弱い音のときでも、息をたくさん使い、豊かな音色をイメージしてクラリネットを響かせてロングトーン しましょう。
発音にもよく気をつかってください。飛び出てもいけませんし、どこからが出だしなのか分からないようなはじまりでもいけません。「ここから出るぞ!」と狙ったタイミングでまっすぐ出られるように意識してください。
【応用ロングトーン 例2】クレッシェンドとデクレッシェンドのロングトーン】
「ピアニッシモ」から「フォルティッシモ」までクレッシェンドとでクレッシェンドをするロングトーンをしてみましょう!
この楽譜のように、はじめは「ピアニッシモ」で出て、4拍かけて「フォルティッシモ」までクレッシェンドし、また4拍かけて出だしの「ピアニッシモ」までデクレッシェンドしてください。
クレッシェンドをするときもデクレッシェンドするときも、お腹でしっかりと支えて、力任せになったり、支えがない音になったりしないようにしましょう。
1番強いところと1番弱いところの差がしっかりつくようにしましょう。慣れてきた人は音程のキープも意識して練習してみてください。
クレッシェンドとデクレッシェンドのロングトーンは難しいですが、クラリネットの上達にとても効果的な練習です。
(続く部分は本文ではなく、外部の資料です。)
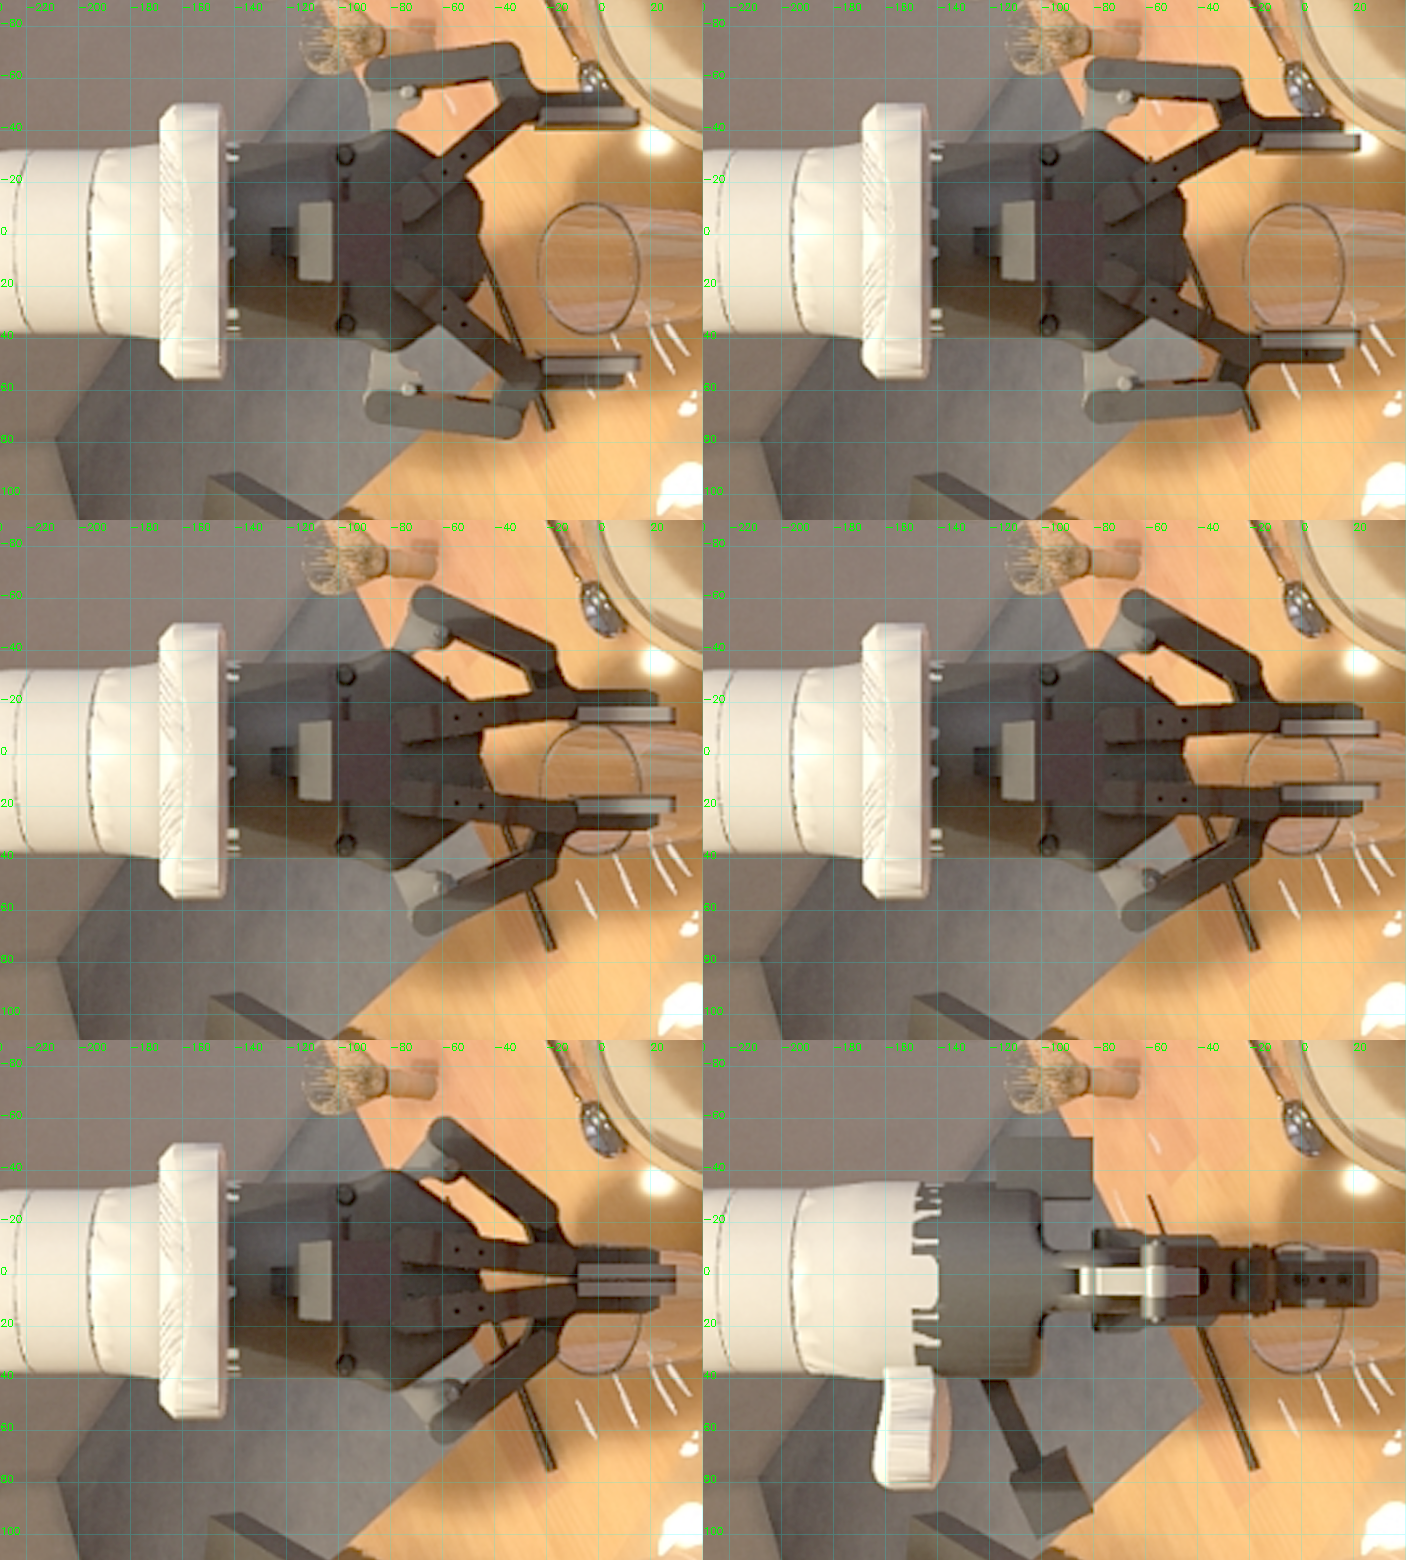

このように息を動かす練習は柔軟な音色づくりに大いに役立つからです。また、クラリネットの奏法が間違っていたり、変なリードですと、上手く強弱をつけられませんので、自分の状態を確認する手がかりとなる練習でもあります。
まとめ
クラリネットでロングトーンをするときは、自分の音をよく聴きましょう。
「どんな音を目指すのか」という目的をもって練習することが大切です。
ロングトーンの練習では意識するべきことがたくさんあります。例えば以下のことです。
・息のコントロール
・発音(音の出だし)
・音の処理(音の終わりかた)
・アンブシュアの確認
正しい奏法を理解して、毎日きちんと自分の音を聴きながらロングトーンをしていたら少しずつでも確実にクラリネットが上手くなっていきます。
明日からのロングトーン練習に、ぜひこのコラムで学んだことを生かしてみてください!